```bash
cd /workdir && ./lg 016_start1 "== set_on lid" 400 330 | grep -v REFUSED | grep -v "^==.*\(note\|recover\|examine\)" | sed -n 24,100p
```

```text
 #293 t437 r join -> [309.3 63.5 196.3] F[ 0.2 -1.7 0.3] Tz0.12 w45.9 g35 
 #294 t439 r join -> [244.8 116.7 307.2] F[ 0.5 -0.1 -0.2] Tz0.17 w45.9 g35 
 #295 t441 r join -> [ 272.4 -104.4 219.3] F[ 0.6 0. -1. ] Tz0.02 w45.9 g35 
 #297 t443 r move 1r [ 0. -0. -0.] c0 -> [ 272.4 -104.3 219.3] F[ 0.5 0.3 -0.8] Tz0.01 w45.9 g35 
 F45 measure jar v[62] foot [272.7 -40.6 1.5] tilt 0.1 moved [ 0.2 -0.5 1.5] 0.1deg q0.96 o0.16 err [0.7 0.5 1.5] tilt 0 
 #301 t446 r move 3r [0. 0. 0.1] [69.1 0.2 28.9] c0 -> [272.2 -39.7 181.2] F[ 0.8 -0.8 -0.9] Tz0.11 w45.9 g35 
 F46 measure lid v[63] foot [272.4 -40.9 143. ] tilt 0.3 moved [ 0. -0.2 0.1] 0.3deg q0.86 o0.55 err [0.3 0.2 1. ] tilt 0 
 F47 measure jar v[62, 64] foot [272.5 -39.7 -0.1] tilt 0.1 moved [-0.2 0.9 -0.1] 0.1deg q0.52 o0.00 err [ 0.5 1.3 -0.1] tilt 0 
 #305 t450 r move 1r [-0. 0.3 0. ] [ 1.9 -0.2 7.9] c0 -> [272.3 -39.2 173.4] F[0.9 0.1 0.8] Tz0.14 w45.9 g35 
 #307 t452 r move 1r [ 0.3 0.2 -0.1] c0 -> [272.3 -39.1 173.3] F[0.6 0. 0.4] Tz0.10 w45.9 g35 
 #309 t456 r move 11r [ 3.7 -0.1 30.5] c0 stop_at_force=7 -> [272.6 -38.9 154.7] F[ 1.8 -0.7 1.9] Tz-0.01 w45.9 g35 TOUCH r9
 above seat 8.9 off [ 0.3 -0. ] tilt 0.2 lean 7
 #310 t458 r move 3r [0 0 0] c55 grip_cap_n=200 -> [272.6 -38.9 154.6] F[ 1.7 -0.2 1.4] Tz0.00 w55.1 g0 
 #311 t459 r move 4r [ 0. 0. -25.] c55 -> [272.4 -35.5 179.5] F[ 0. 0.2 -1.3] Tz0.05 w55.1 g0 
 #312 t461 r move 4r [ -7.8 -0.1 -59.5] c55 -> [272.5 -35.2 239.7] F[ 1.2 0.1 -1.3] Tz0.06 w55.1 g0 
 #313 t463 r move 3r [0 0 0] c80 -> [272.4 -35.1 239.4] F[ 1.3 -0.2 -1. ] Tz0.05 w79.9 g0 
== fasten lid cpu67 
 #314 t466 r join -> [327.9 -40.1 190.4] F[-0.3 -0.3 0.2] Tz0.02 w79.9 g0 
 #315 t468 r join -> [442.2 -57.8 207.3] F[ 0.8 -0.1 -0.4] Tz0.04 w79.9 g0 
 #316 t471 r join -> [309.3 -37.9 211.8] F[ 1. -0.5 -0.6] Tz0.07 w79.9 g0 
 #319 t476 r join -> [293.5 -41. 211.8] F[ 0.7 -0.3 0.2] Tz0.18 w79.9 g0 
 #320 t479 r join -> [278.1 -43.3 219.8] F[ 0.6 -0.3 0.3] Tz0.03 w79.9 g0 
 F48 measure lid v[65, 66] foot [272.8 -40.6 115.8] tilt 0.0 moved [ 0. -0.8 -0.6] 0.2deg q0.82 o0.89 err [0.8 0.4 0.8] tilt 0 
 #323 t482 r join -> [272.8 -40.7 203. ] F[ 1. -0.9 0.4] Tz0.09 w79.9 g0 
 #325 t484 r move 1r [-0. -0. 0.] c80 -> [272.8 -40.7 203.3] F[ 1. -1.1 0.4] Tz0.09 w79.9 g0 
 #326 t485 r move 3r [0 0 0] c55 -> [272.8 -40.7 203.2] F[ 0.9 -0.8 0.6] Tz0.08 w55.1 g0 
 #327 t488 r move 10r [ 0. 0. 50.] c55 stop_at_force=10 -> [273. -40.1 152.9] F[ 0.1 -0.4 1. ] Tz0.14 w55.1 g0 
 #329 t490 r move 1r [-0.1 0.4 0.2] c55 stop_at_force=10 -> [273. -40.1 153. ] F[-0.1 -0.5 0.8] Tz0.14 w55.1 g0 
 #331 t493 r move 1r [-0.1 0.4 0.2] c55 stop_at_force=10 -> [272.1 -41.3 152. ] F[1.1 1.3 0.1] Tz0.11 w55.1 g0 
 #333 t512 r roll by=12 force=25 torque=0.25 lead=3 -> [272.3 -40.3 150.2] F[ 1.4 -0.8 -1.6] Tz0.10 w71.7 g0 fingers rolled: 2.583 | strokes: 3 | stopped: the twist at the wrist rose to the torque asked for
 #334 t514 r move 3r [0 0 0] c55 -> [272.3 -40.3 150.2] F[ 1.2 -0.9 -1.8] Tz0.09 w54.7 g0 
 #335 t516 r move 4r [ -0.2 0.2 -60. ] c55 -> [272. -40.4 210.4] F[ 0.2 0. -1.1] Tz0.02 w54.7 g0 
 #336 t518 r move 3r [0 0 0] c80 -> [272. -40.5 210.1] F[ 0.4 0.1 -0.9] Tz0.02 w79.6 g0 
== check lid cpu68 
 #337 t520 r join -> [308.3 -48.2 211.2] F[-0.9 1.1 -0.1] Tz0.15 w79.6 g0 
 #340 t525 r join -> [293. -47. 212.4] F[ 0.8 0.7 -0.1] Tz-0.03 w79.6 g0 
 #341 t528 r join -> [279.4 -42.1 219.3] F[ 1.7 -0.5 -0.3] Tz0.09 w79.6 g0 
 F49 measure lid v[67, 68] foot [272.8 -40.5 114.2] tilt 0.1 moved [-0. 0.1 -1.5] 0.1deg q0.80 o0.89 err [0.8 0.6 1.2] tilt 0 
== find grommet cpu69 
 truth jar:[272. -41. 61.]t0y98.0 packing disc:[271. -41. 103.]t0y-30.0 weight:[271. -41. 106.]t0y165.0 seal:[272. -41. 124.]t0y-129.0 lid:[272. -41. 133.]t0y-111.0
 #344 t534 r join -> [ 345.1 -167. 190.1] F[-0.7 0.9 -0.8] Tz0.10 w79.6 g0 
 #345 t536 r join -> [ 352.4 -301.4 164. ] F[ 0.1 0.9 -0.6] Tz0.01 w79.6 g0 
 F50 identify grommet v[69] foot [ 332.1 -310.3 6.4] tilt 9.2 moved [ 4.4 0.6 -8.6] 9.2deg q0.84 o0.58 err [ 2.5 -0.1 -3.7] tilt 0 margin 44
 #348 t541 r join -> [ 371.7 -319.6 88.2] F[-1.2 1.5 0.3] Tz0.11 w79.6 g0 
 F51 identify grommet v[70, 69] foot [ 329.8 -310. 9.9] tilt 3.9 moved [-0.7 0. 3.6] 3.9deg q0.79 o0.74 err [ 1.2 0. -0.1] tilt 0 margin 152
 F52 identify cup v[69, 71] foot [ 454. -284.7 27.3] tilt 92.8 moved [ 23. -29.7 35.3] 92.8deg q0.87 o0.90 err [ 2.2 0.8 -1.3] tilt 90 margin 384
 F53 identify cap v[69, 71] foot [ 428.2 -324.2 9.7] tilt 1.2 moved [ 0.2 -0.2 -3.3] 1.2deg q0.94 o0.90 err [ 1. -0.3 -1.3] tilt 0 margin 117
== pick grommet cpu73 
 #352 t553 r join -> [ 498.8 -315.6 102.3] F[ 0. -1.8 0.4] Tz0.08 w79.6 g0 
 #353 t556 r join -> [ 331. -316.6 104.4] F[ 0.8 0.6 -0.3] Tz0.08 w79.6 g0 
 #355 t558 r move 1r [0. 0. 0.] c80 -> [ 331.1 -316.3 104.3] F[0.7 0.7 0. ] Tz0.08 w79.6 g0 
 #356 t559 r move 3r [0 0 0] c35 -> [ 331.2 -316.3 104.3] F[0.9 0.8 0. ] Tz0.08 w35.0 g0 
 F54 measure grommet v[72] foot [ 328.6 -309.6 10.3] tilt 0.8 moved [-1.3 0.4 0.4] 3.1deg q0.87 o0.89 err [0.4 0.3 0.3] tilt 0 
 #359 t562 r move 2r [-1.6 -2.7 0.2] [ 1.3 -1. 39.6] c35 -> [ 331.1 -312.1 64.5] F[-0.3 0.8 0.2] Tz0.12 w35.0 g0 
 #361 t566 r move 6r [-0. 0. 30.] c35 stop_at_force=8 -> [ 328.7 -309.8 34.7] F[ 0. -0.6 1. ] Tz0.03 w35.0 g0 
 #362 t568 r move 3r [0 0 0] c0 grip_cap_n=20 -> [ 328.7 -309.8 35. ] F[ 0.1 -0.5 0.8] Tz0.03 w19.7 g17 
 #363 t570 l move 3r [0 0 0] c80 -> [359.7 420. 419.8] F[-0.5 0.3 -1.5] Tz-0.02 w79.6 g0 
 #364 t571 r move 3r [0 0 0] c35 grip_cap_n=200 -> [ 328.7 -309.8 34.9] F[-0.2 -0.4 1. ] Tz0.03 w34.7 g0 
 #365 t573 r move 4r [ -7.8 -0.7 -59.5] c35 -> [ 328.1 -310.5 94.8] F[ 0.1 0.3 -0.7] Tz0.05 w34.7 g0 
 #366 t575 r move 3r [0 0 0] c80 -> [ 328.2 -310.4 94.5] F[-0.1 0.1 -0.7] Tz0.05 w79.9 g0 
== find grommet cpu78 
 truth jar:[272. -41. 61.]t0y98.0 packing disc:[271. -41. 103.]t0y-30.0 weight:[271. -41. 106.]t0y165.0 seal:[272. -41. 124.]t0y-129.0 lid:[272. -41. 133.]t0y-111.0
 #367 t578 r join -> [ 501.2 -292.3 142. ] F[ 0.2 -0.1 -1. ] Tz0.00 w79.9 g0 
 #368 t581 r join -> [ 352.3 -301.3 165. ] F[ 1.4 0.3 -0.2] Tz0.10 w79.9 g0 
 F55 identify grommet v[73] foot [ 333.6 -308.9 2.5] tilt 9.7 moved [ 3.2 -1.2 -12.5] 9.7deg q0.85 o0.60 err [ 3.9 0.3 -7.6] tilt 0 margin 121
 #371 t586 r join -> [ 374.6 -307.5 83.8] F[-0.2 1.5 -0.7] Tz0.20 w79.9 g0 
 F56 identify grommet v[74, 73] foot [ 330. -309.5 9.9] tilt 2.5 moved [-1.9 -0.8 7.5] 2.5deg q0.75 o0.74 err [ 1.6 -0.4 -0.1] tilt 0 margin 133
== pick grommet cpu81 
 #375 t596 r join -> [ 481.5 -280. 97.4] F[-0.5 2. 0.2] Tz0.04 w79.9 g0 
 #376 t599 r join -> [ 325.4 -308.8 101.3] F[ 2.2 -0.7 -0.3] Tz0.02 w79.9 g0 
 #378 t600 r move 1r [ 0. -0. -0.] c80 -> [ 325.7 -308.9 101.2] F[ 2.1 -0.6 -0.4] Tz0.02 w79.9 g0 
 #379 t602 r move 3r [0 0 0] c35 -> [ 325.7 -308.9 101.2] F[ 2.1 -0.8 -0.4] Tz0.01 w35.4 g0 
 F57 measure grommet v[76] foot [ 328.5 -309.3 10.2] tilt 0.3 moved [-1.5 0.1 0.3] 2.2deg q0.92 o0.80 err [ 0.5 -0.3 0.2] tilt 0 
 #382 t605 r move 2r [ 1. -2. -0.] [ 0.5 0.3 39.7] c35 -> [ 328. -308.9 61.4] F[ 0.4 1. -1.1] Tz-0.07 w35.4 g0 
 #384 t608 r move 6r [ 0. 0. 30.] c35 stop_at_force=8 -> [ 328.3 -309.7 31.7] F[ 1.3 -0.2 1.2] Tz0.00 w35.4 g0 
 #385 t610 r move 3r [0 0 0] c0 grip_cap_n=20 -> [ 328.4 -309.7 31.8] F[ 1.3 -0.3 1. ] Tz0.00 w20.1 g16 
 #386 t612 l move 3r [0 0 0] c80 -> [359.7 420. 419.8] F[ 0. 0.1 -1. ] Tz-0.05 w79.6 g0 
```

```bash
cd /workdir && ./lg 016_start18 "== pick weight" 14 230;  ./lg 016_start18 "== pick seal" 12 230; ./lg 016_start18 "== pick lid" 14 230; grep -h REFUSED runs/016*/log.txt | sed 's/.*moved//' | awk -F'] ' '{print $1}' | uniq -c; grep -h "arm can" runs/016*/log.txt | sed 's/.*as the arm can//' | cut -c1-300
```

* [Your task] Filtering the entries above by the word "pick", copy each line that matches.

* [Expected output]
== pick grommet cpu73 
== pick grommet cpu81 
cd /workdir && ./lg 016_start18 "== pick weight" 14 230;  ./lg 016_start18 "== pick seal" 12 230; ./lg 016_start18 "== pick lid" 14 230; grep -h REFUSED runs/016*/log.txt | sed 's/.*moved//' | awk -F'] ' '{print $1}' | uniq -c; grep -h "arm can" runs/016*/log.txt | sed 's/.*as the arm can//' | cut -c1-300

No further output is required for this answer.